En octobre prochain, le tribunal correctionnel de Paris sera le théâtre d’un procès très attendu. Le politologue et écrivain Charles Onana, bien connu pour ses travaux critiques sur la politique du régime rwandais, est poursuivi par un groupe d’organisations de défense des droits de l’Homme. Parmi les plaignants figurent la Fédération Internationale des Ligues de Droits de l’Homme (FIDH), l’association Survie-France, la Ligue des Droits de l’Homme (LDH), la Communauté Rwandaise de France (CRF) et le Collectif des Parties Civiles. Tous accusent Charles Onana de « négation du crime de génocide des Tutsi », suite à la publication de son livre controversé Rwanda, la vérité sur l’opération Turquoise en 2019.
Ce livre, préfacé par le colonel Luc Marchal, ex-commandant des casques bleus de l’ONU à Kigali en 1994, soulève des questions sensibles. Onana y explore les aspects moins connus du génocide rwandais et accuse Paul Kagame et son régime d’avoir orchestré une invasion déguisée du Congo-Zaïre dès 1994. Il affirme que cette stratégie visait à s’emparer des ressources minières de la région tout en manipulant la crise des réfugiés.

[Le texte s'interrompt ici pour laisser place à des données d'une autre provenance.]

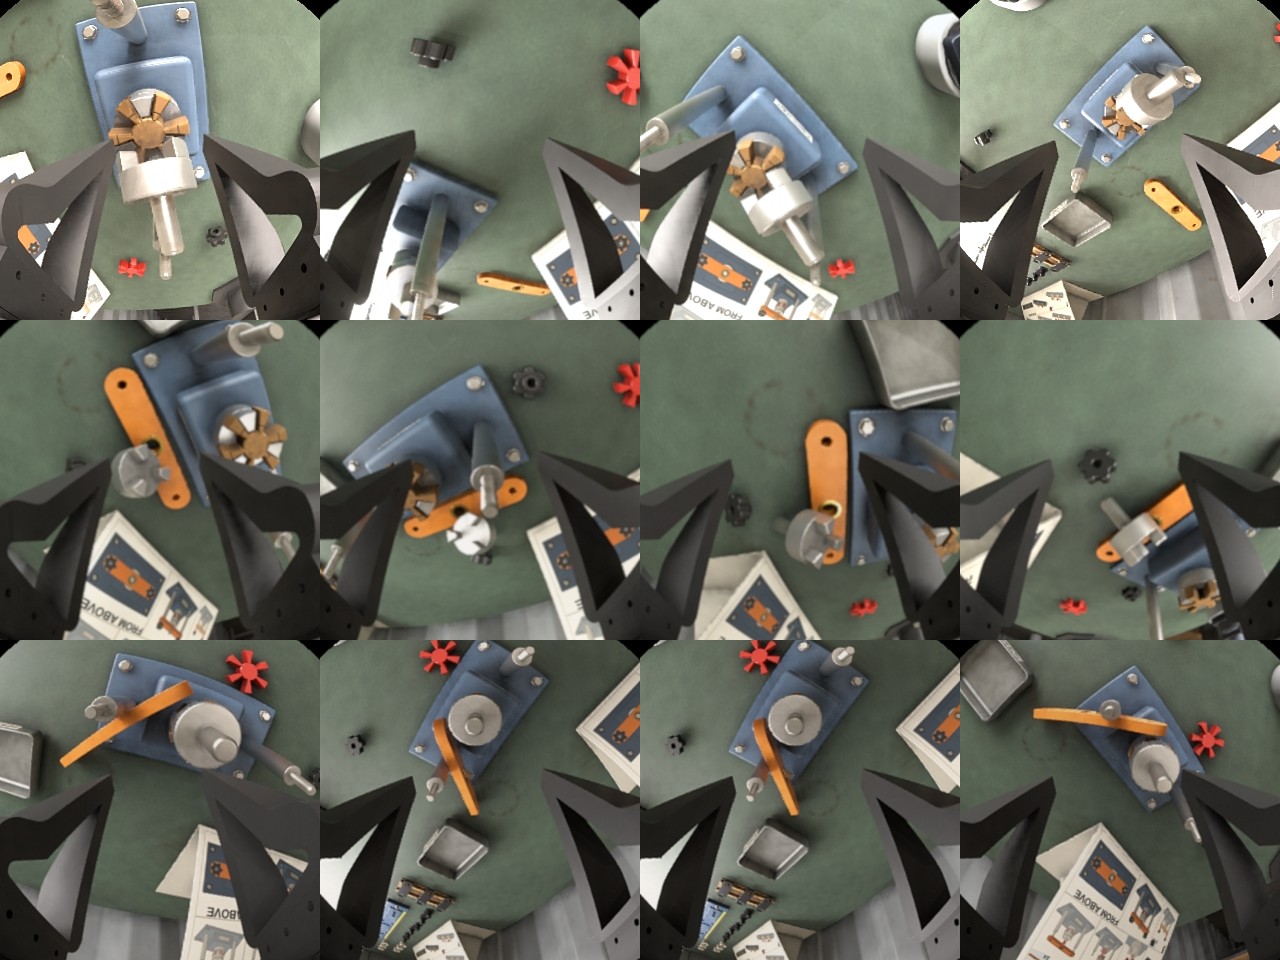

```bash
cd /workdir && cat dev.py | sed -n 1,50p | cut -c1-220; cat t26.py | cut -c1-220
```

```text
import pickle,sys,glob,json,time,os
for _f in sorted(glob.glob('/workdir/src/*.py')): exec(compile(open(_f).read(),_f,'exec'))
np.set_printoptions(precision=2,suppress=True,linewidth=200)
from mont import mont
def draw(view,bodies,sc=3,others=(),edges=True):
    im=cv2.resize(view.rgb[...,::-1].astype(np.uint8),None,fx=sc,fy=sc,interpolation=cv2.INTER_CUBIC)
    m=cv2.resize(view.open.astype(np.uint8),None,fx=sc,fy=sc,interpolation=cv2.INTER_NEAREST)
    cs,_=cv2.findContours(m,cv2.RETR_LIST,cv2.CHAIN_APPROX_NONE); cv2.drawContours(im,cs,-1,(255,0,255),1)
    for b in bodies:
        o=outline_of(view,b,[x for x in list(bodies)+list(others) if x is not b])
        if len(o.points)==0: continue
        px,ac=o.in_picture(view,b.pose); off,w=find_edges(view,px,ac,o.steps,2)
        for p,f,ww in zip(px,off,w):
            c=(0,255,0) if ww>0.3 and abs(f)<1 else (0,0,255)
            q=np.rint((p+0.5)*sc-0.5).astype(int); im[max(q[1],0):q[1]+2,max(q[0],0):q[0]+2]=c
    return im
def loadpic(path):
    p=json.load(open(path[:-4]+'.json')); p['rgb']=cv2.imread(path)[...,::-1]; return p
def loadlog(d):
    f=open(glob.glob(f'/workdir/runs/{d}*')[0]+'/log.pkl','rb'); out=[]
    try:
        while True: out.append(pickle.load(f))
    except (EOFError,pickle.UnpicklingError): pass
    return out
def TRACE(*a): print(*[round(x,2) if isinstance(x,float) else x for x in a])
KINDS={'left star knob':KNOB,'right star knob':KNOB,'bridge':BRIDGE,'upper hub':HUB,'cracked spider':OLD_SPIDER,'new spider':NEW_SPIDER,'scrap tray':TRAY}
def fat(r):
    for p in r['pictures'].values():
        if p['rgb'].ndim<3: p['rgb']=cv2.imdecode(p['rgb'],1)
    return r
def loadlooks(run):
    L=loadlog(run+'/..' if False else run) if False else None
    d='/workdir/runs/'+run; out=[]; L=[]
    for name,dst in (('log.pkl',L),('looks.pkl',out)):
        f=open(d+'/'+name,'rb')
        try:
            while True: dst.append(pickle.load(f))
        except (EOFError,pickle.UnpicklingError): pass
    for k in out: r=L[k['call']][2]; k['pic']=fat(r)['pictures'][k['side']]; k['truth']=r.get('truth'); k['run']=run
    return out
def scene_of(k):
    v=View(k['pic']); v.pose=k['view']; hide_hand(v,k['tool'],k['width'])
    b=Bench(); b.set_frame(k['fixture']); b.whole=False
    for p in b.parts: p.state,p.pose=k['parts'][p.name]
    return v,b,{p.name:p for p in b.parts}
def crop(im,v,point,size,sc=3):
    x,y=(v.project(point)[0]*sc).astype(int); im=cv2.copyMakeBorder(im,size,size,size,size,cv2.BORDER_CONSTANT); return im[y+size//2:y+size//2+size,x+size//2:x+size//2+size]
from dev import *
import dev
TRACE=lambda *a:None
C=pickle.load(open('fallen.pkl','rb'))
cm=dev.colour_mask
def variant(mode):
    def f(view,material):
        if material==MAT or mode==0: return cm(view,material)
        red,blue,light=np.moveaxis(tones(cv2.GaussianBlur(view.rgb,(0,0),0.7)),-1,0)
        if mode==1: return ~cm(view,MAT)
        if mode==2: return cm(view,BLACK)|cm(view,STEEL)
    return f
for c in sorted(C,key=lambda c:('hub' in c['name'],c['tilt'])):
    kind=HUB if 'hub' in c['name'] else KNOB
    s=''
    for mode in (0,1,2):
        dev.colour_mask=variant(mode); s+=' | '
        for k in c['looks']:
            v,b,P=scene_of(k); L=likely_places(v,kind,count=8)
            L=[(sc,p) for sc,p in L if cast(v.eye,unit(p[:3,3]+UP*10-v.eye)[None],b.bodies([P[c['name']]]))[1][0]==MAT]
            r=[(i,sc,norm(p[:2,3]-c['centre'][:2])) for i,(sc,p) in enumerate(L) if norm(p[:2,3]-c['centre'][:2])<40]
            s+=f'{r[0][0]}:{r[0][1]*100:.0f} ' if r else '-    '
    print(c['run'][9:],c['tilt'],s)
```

Ses conclusions s’appuient sur des documents militaires et des archives issues de la CIA, de l’armée belge, du renseignement militaire français, ainsi que sur des sources onusiennes et américaines.
Le procès se tiendra les 7, 8, 10 et 11 octobre 2024, et le colonel Marchal, qui a directement vécu les événements de 1994, témoignera en faveur de Charles Onana. Ce soutien de poids, couplé aux recherches méticuleuses de l’auteur, renforce la crédibilité de son travail. Toutefois, les plaignants cherchent à interdire la diffusion de son ouvrage, l’accusant de minimiser le génocide tout en mettant en lumière des éléments perçus comme déstabilisants pour le régime rwandais.
Un combat judiciaire aux racines profondes
Cette affaire n’est pas une première pour Onana. En 2002, Paul Kagame et l’État rwandais avaient déjà intenté une action en justice contre lui, suite à la publication du livre Les secrets du génocide rwandais, co-écrit avec Déo Mushayidi, un rescapé du génocide et ancien membre du Front Patriotique Rwandais (FPR). Malgré des accusations similaires, cette plainte avait été retirée après que Onana eut produit des preuves solides, dont certaines ont été utilisées par la défense au Tribunal Pénal International pour le Rwanda (TPIR).
Les recherches de Charles Onana lui ont valu une reconnaissance internationale, notamment de la part de la procureure Carla Del Ponte en 2005, qui l’a reçu à La Haye. Elle a partagé avec lui des informations compromettantes concernant l’attitude de Kagame envers les enquêtes menées contre l’Armée Patriotique Rwandaise (APR) en 1994, alors dirigée par Kagame lui-même. Ces informations renforcent l’idée d’une approche plus nuancée du rôle des différentes forces dans la tragédie rwandaise.
Un contexte de répression des voix dissidentes
Malgré les efforts pour projeter une image positive sur la scène internationale, le régime de Paul Kagame fait régulièrement face à des accusations de répression et de violence contre ses opposants, que ce soit au Rwanda ou à l’étranger. Un consortium de journalistes de 17 médias différents a révélé récemment, dans l’enquête Rwanda Classified, les méthodes utilisées par le pouvoir rwandais pour museler toute voix critique : intimidations, menaces et même tentatives d’assassinat.
Cette atmosphère de contrôle et de répression s’étend bien au-delà des frontières du Rwanda. On se demande alors si les associations de défense des droits de l’Homme qui attaquent Onana seraient prêtes à porter plainte contre le régime de Kagame pour son soutien au groupe rebelle M23 en République Démocratique du Congo, un soutien bien documenté par les experts de l’ONU. Ces mêmes associations, qui affirment défendre les droits de l’Homme, semblent jusqu’à présent éviter de s’attaquer directement à Kigali, malgré les preuves accablantes des crimes commis par le régime de Kagame dans la région des Grands Lacs.
Le procès à venir s’inscrit donc dans un contexte hautement politique, où la liberté d’expression, le rôle des chercheurs et la question du génocide rwandais se heurtent à la volonté du régime de Paul Kagame de maintenir sa version des faits. Le verdict de cette affaire aura sans doute des répercussions bien au-delà du tribunal de Paris, en influençant le débat sur la liberté d’enquête et la responsabilité des puissants dans les tragédies africaines.